The flavor is so perfect.  It’s sweet, but not too sweet, so the great chocolate flavor really shines through.

and when combined with the chocolate cake, it’s perfection.

I should also note that the texture is so light and soft, and whippy, that this frosting would probably be best for slathering- like smeared all over a cake, or just plopped on top of cupcakes, as opposed to piping.  If you’re looking for a good chocolate icing for piping- try this one!



  1. I’m surprised at the comments, which is why I always take the time to read them. Yellow cake never occurs to me. Not when I could make chocolate. It sounds good though and I might have to give it a chance, after I make the chocolate one, of course. I got my chocolate tooth when I started having kids too, but only in baked form. No chocolate bars here. Cake is so much healthier right? 🙂 I’ll be trying this as soon as I get the chance. I wanted to share a link with you though: http://www.amazon.com/SideSwipe-KitchenAid-Bowl-Lift-Stand-Mixers/dp/B0027YOW8S/ref=sr_1_3?ie=UTF8&qid=1304973463&sr=8-3.

    This is a SideSwipe blade. It’s just a paddle attachment (available for most mixers) but it’s like having a rubber spatula and paddle in one. No more stopping to scrape the sides. I bought one about a year and a half ago, and it’s the only thing I ever use, even for lighter breads! I sound like a commercial, but it’s seriously my favorite part of my KitchenAid.

    1. Angie, you’re right, these are great! I use mine ALL the time. Do you think we can get compensated for our endorsements? Probably not.

  2. So I’ve been wanting to get your book for a while now and yesterday my mom got it for me and my sisters! We spent about an hour pouring (drooling) over all of the wonderful recipes! So excited!!!!!!!!!!!!!!!!!

  3. I just want to eat it by the spoonful! How many calories you suppose? Nevermind, I’d rather not know. Thanks for the recipe 😉

  4. I am sooo excited for the cake recipe! I have to do a chocolate cake this weekend and need a good recipe. Do you think the cake recipe is sturdy enough to stack and do a 3 tier? I hope so!!! 🙂

  5. Ah! I need the cake recipe NOW! LOL! Tomorrow is my hudband’s birthday, I can’t wait until Wednesday! I guess I will have to try the frosting with my old chocolate cake recipe 🙂 and try this one next time.

  6. love the look of this cake frosting!! i have noticed that you cook it with corn syrup…is there a substitute for the syrup that wont make the food your cooking taste different, i thought honey, but honey has a pretty distinct taste..just wondering cuz we don’t use or eat any corn syrup..thx so much!
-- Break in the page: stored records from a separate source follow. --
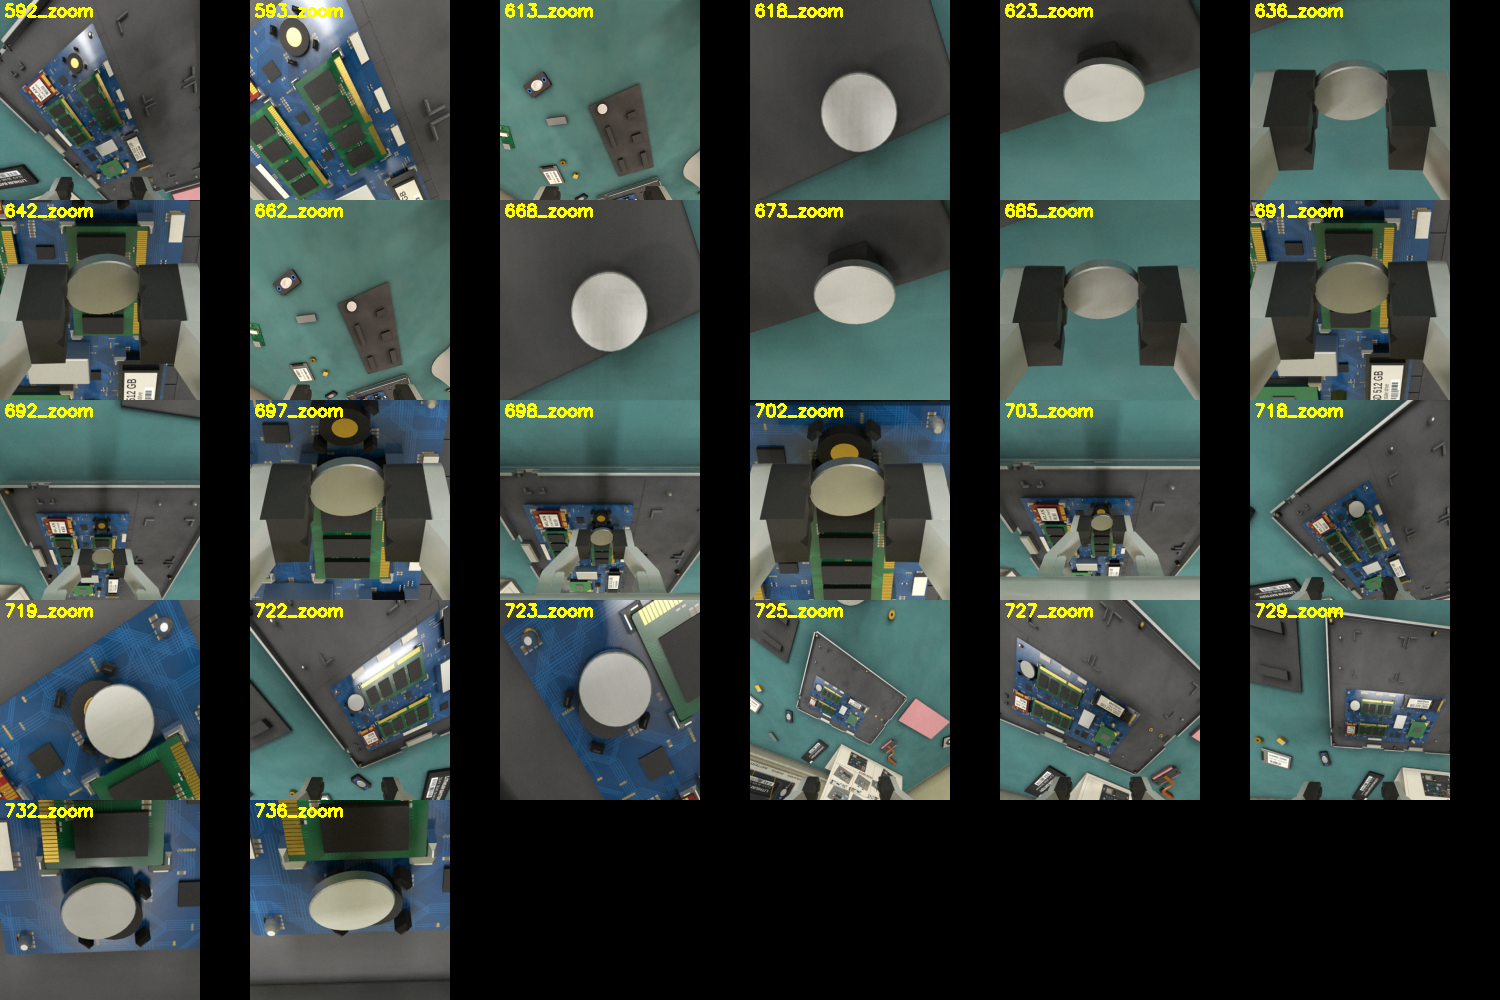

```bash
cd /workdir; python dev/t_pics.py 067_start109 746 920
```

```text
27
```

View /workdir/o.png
    1. Lol- Denelle I made a prediction when I wrote this post that someone in the fist 10 comments would ask for a substitute for corn syrup. I’m so good! In this recipe, honestly, nope. I mean, you could probably use honey, but like you said, it’s going to affect the flavor.

    2. How about trying Agave nectar? It has the same consistency as corn syrup but supposed to be better for you…not sure that it really is though 🙂 The brand I used was Xagave and I found it at the Bosch kitchen store but I’m sure it’s sold in lots of other stores too. Good Luck!

    3. Use Lyle’s Golden syrup. It is an import from England available in most grocery stores (just ask them to help you find it). I substitute with it all the time and like it just as well, if not better. It is more expensive though. I hope it helps!

      1. Thx for the help and ideas! I also just googled corn syrup substitute and It said I can just take however much light corn syrup it asked for and put that much white sugar.in then add water…and same with dark cs..just use brown sugar and water…I will check actual mesurments if anyone else would like to know…also if I make this frosting..and im pretty sure I will since my 2 yr olds bday is this sat. Ill let you know how it turned out and tasted..

  7. Seriously, are you totally trying to sabatoge my diet??? Hee hee, I am also more of a yellow cake fan, but this is making my mouth water.